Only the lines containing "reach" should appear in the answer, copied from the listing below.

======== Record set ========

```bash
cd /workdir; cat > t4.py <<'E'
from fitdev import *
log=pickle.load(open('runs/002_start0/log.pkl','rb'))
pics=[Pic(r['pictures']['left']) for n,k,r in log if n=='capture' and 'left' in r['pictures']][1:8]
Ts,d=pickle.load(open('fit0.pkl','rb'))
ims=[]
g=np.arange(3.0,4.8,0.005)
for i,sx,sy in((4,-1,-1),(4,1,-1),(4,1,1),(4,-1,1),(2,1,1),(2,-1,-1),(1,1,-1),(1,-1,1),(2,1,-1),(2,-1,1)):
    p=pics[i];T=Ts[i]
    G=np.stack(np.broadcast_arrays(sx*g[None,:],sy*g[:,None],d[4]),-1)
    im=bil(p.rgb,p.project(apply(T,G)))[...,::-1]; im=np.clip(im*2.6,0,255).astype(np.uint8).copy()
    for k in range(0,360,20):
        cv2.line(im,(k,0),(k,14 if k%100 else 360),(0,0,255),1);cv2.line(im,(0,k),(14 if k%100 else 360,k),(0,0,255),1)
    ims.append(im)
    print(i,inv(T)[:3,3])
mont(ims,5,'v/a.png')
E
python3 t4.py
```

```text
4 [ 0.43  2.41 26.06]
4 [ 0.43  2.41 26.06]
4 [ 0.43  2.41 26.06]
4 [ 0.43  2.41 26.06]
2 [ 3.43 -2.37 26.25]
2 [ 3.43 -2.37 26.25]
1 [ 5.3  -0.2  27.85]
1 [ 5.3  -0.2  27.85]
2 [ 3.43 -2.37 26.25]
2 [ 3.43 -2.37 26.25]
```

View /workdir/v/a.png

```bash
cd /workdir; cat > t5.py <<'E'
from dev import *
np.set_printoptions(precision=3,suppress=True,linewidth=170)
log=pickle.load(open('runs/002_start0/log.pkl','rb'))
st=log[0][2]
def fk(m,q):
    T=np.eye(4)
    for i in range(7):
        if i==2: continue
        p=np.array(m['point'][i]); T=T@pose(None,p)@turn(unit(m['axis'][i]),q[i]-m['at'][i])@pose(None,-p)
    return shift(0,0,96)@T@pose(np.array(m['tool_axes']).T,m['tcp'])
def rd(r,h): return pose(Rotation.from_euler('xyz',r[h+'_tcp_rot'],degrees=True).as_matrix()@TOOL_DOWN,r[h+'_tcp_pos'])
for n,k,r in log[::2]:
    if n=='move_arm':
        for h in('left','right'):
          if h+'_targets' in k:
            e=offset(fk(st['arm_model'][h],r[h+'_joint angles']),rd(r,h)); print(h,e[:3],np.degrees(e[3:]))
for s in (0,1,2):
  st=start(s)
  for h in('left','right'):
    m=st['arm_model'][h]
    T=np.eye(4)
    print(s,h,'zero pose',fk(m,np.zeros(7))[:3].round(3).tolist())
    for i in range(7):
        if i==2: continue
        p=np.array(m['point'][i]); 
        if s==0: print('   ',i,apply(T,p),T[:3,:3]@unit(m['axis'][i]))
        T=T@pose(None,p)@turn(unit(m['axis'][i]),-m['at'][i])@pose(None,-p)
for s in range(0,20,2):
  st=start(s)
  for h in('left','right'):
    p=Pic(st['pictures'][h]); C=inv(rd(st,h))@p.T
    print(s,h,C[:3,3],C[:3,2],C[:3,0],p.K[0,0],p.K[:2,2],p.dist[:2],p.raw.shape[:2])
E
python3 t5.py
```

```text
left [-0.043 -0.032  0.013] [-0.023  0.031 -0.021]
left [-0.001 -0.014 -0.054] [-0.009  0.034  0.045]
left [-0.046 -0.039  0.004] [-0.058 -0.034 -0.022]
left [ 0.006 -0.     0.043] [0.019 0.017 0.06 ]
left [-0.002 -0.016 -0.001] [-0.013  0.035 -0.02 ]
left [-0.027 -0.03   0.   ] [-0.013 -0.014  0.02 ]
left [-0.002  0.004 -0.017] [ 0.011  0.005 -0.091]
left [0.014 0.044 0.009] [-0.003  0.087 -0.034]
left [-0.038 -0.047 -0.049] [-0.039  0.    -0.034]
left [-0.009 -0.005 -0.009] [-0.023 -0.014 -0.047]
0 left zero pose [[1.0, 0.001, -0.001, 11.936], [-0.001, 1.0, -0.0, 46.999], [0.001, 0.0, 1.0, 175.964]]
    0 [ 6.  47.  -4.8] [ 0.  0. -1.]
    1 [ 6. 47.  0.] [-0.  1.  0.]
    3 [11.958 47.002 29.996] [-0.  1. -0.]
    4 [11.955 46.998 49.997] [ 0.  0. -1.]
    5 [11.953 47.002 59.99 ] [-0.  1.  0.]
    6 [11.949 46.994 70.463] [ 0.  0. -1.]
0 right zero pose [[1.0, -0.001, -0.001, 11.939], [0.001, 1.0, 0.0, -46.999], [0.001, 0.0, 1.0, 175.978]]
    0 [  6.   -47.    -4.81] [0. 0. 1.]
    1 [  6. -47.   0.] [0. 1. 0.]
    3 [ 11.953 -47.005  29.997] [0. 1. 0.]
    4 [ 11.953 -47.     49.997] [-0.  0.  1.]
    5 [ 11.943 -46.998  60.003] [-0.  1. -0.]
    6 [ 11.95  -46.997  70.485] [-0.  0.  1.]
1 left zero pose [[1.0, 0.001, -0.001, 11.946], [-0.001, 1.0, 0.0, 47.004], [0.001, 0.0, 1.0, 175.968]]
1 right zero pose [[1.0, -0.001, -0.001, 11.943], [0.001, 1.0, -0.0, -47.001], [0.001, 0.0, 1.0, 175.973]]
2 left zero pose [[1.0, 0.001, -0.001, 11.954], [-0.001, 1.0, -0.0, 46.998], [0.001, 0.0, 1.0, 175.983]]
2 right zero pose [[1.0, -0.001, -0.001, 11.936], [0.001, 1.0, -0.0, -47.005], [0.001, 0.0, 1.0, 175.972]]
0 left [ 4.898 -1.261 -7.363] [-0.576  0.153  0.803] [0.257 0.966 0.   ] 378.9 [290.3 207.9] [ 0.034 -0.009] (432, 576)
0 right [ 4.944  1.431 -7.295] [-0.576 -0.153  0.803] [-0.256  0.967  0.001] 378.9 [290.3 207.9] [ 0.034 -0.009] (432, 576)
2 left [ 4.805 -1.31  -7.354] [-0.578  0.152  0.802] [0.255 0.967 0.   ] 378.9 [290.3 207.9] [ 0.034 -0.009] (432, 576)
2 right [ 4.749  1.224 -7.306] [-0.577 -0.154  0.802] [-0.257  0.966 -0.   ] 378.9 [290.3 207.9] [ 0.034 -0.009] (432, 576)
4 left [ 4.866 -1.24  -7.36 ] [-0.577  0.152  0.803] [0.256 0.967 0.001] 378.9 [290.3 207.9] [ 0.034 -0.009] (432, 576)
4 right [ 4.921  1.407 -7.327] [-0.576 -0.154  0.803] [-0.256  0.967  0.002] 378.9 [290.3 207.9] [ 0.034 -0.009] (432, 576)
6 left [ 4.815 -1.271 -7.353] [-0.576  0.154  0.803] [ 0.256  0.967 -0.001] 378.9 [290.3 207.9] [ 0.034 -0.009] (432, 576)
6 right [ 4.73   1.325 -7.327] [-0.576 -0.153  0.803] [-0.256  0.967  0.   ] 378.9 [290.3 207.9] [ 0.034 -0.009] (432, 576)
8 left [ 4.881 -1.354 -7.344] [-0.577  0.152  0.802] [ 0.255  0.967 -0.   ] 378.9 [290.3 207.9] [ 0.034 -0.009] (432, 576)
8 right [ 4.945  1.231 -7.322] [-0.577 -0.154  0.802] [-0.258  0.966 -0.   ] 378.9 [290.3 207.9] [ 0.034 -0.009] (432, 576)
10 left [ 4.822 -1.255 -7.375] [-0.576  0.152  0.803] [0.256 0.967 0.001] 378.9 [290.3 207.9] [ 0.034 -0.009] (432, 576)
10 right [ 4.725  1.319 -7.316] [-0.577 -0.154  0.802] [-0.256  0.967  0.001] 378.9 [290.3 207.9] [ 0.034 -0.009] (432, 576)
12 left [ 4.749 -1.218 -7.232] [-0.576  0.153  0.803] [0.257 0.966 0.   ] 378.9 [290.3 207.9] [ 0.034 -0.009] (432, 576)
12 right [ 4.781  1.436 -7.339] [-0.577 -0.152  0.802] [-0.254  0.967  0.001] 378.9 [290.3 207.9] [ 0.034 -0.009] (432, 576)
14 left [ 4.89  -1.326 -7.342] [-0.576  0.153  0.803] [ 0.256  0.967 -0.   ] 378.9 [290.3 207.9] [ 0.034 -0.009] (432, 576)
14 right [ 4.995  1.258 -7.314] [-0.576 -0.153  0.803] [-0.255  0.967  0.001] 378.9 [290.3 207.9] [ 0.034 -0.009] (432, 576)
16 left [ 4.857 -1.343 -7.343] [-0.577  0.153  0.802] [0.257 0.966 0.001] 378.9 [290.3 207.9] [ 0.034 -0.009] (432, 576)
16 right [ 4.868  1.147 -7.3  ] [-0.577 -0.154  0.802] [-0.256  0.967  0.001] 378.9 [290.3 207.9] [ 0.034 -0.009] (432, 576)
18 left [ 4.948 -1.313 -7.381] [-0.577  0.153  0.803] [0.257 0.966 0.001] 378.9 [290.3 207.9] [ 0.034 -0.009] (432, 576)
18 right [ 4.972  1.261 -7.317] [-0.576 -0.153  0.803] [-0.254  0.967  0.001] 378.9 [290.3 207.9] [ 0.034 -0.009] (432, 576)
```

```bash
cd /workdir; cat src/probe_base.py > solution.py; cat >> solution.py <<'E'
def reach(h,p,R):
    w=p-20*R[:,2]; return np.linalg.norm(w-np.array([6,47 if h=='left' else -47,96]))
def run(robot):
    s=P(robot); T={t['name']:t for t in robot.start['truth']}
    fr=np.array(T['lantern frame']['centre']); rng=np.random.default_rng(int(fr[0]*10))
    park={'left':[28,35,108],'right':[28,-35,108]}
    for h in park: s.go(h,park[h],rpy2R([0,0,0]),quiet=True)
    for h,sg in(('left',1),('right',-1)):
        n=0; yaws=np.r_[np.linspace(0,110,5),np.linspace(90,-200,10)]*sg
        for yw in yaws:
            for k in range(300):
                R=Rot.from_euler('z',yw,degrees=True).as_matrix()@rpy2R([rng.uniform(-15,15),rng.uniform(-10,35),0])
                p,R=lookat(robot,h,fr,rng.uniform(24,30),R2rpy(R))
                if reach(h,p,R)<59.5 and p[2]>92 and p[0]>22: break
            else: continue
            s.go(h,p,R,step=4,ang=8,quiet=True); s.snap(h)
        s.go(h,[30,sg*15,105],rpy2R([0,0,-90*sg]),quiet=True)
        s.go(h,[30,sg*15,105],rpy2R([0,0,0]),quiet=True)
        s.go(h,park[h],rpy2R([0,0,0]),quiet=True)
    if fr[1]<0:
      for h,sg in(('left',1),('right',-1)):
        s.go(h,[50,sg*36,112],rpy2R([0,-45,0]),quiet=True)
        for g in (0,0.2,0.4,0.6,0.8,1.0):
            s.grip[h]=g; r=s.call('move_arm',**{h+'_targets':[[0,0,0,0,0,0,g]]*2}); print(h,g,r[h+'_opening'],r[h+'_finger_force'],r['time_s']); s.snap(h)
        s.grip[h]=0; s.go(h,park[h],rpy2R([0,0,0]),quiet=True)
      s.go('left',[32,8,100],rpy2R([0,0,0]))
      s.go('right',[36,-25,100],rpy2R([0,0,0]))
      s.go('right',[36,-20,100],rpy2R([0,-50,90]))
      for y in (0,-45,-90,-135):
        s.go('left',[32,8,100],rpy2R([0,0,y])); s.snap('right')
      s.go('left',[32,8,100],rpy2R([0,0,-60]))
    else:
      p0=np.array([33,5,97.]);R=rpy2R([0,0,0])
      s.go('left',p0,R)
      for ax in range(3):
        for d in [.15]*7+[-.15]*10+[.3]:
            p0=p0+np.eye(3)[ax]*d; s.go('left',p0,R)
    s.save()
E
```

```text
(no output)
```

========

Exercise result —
def reach(h,p,R):
                if reach(h,p,R)<59.5 and p[2]>92 and p[0]>22: break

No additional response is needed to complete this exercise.